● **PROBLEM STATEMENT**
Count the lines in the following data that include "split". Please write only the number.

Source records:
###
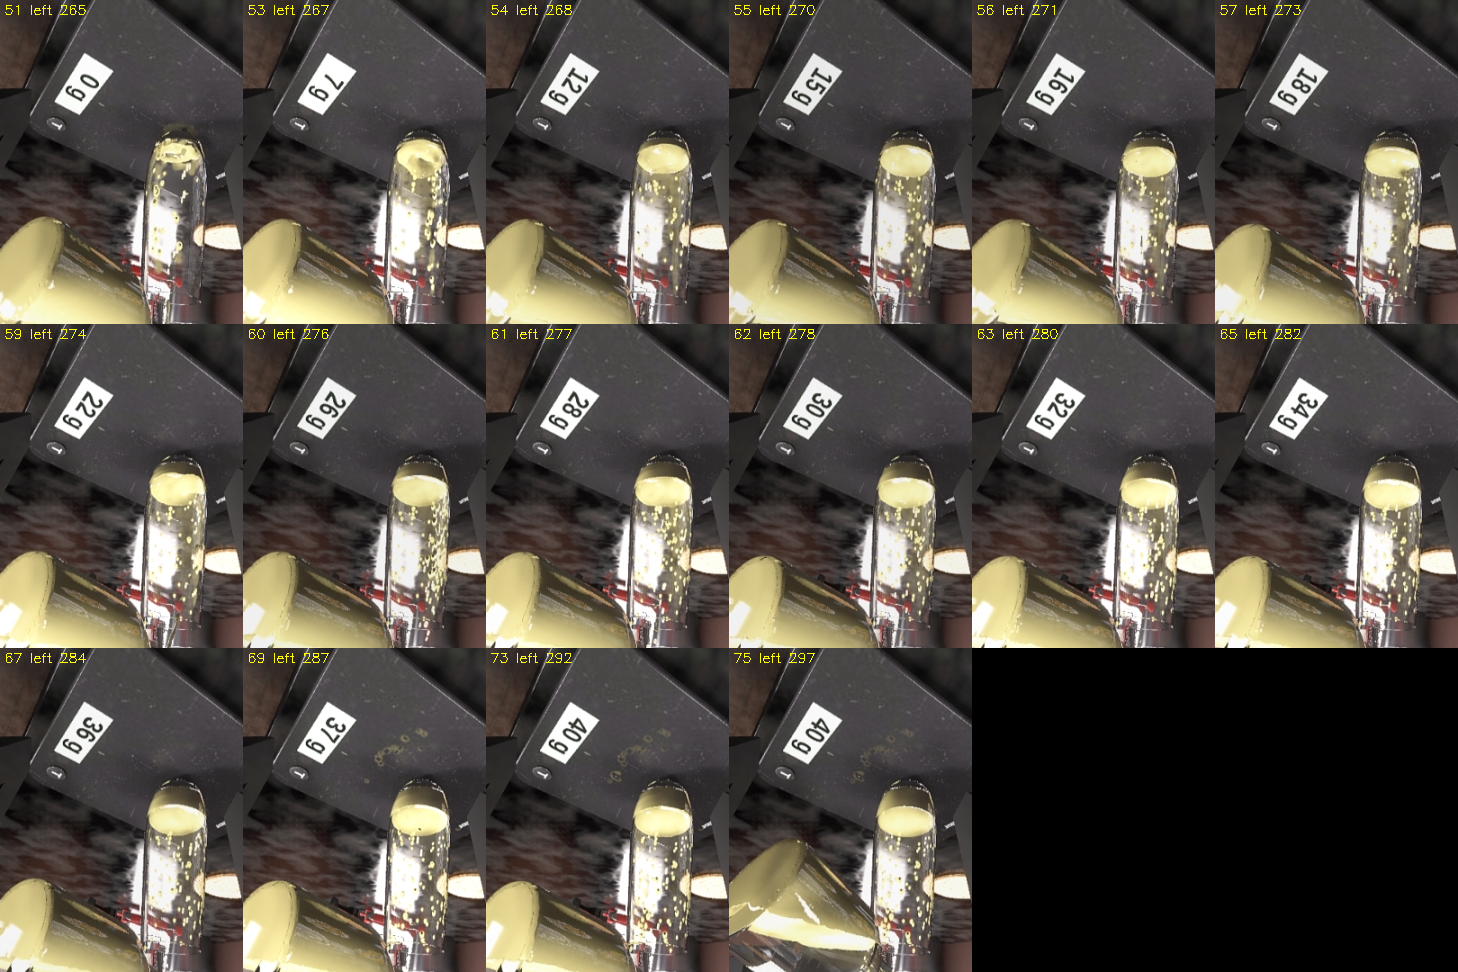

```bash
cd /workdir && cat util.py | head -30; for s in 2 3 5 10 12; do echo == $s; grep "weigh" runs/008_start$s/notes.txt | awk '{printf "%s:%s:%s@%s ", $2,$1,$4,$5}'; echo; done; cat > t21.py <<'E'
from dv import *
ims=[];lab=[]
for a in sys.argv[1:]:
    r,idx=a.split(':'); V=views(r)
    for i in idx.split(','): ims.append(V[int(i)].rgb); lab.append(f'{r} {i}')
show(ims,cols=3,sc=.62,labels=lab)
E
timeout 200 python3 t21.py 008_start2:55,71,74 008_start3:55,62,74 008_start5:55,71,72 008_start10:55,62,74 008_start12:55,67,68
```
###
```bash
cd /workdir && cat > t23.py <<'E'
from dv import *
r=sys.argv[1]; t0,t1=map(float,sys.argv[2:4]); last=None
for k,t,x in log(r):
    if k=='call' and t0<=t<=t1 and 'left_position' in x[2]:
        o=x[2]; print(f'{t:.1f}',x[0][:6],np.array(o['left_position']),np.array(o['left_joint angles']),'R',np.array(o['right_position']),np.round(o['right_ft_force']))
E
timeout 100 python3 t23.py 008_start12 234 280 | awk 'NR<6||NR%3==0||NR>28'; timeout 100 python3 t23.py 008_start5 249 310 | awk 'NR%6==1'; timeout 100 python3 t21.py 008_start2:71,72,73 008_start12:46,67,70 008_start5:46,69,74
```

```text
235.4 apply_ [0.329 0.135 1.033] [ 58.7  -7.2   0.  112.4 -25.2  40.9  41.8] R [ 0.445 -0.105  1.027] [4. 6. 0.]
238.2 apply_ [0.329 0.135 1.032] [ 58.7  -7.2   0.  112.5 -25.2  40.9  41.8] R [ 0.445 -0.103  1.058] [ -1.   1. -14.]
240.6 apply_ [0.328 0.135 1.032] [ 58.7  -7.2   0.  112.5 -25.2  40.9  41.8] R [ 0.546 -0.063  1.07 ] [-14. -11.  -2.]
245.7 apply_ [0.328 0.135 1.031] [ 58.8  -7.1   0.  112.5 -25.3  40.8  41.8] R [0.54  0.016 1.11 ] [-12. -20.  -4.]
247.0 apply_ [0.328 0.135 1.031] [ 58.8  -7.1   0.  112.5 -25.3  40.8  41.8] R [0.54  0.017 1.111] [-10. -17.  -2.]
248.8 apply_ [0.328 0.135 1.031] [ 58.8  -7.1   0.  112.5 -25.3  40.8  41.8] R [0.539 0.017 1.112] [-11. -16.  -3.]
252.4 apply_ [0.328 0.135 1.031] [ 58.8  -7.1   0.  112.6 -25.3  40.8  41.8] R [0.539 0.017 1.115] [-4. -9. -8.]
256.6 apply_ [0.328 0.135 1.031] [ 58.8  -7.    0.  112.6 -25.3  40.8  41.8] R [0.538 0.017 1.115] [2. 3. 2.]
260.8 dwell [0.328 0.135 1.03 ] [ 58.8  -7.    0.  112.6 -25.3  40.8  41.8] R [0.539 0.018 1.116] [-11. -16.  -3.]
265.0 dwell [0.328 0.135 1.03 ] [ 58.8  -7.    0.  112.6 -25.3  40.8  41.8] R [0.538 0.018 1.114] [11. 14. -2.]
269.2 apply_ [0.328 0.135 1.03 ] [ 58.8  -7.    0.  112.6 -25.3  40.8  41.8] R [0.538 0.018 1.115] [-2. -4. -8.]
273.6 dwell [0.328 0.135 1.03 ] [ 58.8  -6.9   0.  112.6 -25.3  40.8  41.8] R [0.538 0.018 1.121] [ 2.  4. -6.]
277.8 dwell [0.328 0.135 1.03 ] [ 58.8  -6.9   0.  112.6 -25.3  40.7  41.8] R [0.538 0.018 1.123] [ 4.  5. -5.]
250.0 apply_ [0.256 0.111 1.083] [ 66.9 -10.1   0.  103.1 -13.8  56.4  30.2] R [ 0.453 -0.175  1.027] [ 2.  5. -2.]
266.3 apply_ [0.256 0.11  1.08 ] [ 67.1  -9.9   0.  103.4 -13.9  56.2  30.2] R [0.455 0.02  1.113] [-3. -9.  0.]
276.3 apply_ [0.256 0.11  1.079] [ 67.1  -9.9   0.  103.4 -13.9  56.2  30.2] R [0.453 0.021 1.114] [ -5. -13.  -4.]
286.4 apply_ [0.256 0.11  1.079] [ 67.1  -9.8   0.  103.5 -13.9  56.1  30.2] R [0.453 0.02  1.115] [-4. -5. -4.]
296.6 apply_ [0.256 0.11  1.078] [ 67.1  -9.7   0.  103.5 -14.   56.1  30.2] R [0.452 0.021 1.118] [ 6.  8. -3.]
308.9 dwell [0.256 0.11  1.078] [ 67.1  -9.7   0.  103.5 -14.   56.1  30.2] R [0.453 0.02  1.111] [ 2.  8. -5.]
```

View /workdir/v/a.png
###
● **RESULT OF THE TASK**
2